Avec ce triste record, le gouvernement de Mariano Rajoy n'a d'autre choix que d'ériger l'emploi des jeunes au rang de priorité nationale de son agenda politique. C'est donc naturellement ce problème que M. Rajoy a évoqué en premier lors de sa rencontre avec M. Malosse, dans une des salles du Palais de La Moncloa à Madrid, mercredi 19 mars. Les dernières prévisions économiques pour l'Espagne, qui font état d'une croissance espérée de l'ordre de 1% en 2014, font que M. Rajoy s'est permis d'afficher un optimisme prudent. Mais sur la question de l'emploi des jeunes, le ton a vite tourné à la dénonciation d'un manque de soutien suffisant de la part de l'UE. Une preuve, parmi d'autres, que 'Bruxelles' reste déconnectée de la réalité, ont-ils tous deux estimé.
« Trop bureautique, avec des procédures administratives d'une lenteur à décourager les plus europhiles »: voilà un reproche assez répandu, à tort ou à raison, à l'encontre des institutions européennes. Mais M. Rajoy, tout comme son ministre du Travail, Mme Fatima Banez Garcia, que M. Malosse a rencontrée le même jour, a appuyé cette critique avec un seul chiffre: 1%. Ce pourcentage est en effet la part qu'a reçue Madrid à ce jour du montant total de presque un milliard d'euros (prix courants) promis à l'Espagne pour 2014, dans le cadre de l'initiative pour l'emploi des jeunes, afin surtout de mettre en place le mécanisme de garantie jeunesse.
Un tel niveau de préfinancement est dérisoire. « C'est un handicap de plus pour les pays qui doivent se préoccuper de l'ajustement des déficits publics », s'est offusquée Mme Garcia, qui n'a pas manqué de souligner que c'est le même sentiment qui prédomine dans d'autres États membres, comme le Portugal, l'Italie ou encore la France.
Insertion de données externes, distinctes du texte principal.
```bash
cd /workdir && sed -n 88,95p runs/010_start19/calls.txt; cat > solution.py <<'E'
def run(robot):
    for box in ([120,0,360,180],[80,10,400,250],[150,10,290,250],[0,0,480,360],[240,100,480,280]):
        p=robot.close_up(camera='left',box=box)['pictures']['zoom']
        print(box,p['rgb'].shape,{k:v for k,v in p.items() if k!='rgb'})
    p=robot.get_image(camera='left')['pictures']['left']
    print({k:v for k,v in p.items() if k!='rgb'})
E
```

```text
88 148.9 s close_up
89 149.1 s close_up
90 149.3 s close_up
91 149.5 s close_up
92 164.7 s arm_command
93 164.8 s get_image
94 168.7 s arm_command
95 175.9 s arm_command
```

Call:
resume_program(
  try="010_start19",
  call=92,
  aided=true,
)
Face à la situation exceptionnelle que rencontrent ces pays, ce sont pourtant des règles plus que classiques et complexes du Fonds social européen (FSE) qui s'appliquent. Le gouvernement espagnol a ainsi du mal à comprendre comment il peut avancer la somme de presque un milliard d'euros pour la mise en place des prémisses de cette garantie jeunesse, ce qu'il a d'ailleurs déjà fait, alors qu'il doit procéder en même temps à des ajustements budgétaires. Pour Mme Garcia, le délai d'un an, voir d'un an et demi, pour recevoir le financement européen est déraisonnable.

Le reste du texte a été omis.